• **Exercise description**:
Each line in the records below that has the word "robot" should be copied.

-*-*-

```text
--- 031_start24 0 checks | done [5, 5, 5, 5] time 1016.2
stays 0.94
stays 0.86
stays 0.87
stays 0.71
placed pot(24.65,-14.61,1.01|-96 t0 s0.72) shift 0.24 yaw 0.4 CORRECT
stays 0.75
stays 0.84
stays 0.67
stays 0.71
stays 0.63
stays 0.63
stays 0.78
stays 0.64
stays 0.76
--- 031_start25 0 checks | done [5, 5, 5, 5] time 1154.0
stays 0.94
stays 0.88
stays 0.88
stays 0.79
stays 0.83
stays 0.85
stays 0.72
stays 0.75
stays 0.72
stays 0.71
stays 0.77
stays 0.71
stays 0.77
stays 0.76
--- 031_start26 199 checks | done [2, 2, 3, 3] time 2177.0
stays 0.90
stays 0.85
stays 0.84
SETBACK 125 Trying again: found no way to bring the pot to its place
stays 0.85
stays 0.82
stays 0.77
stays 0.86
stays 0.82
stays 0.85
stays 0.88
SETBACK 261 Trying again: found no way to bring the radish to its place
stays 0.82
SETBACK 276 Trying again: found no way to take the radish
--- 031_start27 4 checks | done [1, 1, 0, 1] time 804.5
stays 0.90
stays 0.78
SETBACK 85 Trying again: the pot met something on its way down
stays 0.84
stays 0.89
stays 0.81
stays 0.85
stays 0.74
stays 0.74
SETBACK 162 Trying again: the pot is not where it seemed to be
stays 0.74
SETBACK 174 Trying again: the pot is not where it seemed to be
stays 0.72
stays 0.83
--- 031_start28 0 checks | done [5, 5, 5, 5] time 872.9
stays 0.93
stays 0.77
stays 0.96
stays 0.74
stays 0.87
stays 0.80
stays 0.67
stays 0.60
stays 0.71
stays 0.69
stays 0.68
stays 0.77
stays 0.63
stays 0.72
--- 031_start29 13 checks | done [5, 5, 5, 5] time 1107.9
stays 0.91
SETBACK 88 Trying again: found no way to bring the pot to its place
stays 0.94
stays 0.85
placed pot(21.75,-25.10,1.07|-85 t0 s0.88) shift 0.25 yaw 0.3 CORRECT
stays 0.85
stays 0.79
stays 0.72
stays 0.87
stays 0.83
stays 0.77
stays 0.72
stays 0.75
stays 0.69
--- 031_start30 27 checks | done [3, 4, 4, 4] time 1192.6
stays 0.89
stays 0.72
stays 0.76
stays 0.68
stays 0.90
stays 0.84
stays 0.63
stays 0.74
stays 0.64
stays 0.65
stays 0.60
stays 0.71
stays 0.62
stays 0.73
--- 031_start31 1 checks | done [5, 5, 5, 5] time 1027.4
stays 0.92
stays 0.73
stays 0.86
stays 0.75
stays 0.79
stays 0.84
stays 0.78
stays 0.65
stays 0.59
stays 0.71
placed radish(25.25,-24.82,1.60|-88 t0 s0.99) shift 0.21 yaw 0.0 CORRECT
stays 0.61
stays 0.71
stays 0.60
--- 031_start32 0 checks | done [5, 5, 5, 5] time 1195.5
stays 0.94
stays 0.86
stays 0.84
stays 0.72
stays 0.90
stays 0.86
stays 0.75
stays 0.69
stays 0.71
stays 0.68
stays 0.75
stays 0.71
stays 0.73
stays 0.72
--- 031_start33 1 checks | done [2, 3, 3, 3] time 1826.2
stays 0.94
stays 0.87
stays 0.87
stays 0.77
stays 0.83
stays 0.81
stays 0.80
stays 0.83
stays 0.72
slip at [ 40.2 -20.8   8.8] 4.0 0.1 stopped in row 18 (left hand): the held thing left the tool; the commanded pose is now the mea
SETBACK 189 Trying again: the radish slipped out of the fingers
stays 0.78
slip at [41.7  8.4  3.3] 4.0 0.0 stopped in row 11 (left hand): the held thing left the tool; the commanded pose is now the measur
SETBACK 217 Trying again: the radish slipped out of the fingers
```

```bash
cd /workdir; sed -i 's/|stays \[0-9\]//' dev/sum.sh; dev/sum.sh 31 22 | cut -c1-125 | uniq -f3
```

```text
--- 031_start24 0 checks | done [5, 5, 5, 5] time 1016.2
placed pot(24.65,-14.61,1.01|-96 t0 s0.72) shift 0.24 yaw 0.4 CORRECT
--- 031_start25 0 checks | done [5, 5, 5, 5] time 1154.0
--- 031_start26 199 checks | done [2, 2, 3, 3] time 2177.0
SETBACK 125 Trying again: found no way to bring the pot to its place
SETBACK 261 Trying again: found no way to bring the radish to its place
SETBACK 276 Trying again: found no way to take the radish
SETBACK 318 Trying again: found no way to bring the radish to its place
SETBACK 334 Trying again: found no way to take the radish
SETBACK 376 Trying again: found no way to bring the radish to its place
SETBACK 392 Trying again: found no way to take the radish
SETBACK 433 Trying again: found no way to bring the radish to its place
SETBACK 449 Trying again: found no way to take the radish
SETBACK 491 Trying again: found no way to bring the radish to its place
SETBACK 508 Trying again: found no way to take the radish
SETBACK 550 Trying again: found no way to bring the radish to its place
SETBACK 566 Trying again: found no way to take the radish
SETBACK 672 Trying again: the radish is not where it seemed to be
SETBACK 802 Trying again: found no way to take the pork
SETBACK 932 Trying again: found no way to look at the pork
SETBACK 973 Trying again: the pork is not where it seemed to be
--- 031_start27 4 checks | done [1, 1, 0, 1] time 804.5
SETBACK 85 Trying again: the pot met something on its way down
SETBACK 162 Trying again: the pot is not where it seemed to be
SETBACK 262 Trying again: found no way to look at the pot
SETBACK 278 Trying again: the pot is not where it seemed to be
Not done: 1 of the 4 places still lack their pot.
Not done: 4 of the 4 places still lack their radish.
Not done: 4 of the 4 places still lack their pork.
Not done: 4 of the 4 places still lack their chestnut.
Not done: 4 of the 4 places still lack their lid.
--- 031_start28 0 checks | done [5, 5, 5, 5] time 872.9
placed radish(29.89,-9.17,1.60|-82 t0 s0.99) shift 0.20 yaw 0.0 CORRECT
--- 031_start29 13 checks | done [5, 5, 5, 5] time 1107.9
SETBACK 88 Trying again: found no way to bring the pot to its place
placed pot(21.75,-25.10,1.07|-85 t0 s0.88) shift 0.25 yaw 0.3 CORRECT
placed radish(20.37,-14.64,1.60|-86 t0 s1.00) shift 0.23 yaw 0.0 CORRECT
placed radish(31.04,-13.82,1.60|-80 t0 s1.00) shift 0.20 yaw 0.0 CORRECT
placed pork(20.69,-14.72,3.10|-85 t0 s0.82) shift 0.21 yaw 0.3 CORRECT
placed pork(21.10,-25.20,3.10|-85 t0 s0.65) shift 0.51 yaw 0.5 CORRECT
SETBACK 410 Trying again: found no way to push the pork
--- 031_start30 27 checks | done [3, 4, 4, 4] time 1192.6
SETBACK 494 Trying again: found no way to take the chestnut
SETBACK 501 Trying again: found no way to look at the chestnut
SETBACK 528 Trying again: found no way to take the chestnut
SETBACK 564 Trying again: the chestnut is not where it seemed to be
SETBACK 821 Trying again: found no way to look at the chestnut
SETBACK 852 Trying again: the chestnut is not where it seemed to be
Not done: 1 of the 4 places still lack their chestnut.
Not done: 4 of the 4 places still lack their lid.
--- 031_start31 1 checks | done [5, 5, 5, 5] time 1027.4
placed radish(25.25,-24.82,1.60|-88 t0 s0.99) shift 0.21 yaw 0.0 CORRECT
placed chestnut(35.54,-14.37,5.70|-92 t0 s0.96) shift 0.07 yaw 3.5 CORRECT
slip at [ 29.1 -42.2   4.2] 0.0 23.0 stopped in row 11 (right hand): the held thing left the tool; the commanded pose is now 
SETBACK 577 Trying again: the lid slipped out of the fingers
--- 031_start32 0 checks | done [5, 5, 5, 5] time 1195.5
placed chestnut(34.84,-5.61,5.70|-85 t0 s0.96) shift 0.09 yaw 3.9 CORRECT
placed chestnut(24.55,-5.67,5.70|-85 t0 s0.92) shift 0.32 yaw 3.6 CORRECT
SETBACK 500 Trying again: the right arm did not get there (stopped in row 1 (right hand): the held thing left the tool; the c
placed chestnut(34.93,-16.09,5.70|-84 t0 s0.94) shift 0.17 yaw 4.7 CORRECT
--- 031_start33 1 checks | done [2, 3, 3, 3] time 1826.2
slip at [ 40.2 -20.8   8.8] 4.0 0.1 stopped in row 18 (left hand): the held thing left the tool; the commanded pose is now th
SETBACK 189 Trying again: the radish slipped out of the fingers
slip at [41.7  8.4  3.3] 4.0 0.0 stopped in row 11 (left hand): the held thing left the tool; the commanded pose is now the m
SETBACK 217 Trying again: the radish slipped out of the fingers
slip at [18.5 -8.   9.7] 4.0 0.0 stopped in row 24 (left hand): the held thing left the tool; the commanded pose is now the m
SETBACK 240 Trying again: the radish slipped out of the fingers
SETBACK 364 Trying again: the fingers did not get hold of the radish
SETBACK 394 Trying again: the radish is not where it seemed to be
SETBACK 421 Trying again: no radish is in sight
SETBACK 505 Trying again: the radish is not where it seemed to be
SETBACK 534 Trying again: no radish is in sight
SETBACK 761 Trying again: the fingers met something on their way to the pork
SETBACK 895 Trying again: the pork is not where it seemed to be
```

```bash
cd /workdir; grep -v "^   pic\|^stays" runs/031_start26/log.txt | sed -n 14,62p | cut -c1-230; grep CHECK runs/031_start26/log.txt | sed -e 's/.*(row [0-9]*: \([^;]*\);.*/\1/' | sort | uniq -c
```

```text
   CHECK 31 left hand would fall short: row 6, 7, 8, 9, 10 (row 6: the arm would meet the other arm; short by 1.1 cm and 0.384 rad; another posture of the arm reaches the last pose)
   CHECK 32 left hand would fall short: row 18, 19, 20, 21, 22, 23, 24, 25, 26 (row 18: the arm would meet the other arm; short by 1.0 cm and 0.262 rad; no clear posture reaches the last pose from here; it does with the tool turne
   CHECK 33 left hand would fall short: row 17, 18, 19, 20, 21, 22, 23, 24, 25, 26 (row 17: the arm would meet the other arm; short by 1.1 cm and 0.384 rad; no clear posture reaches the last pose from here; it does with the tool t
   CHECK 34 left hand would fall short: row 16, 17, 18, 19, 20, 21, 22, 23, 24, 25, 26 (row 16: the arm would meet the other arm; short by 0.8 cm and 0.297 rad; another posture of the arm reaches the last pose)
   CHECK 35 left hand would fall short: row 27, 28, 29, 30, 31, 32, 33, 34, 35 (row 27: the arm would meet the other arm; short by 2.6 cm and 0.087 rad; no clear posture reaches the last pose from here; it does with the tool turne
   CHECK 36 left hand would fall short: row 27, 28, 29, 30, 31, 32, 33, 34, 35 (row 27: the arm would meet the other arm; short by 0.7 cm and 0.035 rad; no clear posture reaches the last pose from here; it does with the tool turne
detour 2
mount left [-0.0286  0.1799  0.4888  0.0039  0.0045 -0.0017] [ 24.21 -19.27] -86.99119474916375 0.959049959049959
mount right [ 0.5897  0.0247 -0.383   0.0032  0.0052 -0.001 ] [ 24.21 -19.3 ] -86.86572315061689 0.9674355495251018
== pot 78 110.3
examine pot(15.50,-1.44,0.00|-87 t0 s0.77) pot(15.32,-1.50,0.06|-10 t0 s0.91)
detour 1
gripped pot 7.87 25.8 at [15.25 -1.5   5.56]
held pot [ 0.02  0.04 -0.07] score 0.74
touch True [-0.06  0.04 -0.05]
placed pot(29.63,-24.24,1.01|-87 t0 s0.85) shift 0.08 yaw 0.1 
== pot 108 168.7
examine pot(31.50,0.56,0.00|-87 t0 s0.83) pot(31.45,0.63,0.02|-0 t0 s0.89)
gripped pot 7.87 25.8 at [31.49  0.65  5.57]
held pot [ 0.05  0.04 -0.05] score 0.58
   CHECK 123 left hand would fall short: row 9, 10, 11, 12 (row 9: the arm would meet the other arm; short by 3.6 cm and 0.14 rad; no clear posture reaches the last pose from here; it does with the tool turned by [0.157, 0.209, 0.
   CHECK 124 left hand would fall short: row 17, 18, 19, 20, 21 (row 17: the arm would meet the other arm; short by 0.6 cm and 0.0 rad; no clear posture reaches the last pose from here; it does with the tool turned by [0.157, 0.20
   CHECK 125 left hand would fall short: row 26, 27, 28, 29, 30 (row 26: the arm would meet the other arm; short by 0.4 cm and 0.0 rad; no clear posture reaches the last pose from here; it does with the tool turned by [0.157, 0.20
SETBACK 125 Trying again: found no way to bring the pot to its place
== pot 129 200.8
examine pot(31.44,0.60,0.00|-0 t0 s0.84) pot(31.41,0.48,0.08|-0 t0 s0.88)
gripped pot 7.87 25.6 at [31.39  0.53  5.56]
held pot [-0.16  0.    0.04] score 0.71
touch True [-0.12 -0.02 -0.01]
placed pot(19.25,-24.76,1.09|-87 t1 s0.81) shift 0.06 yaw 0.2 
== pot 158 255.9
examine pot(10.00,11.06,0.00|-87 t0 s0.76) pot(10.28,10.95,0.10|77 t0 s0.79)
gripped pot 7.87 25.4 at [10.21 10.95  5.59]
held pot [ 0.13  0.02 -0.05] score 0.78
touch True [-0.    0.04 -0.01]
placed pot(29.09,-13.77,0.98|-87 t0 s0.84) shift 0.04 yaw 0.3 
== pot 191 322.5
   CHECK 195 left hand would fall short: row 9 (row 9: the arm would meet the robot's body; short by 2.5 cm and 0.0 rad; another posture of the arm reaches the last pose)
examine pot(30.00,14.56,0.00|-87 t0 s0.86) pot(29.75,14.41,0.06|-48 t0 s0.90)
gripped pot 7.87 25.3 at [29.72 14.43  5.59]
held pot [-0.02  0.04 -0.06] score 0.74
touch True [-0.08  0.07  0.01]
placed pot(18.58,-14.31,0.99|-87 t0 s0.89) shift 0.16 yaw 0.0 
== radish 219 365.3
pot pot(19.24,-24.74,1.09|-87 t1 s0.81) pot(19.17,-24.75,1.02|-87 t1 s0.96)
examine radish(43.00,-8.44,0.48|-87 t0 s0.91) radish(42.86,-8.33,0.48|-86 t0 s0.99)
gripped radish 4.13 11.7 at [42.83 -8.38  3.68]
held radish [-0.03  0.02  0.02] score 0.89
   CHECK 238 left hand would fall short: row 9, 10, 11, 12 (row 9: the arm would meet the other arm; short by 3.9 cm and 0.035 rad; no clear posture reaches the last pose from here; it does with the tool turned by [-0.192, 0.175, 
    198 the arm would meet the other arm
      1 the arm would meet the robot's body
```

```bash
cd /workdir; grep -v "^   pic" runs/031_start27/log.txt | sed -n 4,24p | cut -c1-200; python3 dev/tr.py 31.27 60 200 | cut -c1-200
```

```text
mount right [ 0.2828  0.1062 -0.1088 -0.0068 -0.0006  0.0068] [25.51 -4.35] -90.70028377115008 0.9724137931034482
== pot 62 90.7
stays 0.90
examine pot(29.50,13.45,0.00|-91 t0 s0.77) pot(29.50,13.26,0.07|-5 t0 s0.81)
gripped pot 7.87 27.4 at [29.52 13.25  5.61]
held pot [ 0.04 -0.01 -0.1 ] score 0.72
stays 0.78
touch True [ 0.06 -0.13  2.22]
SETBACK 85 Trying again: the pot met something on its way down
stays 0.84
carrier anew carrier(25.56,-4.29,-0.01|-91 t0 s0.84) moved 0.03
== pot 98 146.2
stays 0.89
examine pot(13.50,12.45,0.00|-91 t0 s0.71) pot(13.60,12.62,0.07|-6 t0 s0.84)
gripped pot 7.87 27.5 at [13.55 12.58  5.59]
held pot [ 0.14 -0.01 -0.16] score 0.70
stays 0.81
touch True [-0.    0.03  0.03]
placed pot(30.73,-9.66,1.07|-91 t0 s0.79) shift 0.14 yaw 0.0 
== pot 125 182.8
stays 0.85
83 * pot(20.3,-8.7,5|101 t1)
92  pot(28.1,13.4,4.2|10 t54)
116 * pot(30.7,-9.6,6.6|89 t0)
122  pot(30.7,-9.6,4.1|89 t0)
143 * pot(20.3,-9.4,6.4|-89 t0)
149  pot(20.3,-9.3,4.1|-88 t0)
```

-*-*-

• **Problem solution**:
   CHECK 195 left hand would fall short: row 9 (row 9: the arm would meet the robot's body; short by 2.5 cm and 0.0 rad; another posture of the arm reaches the last pose)
      1 the arm would meet the robot's body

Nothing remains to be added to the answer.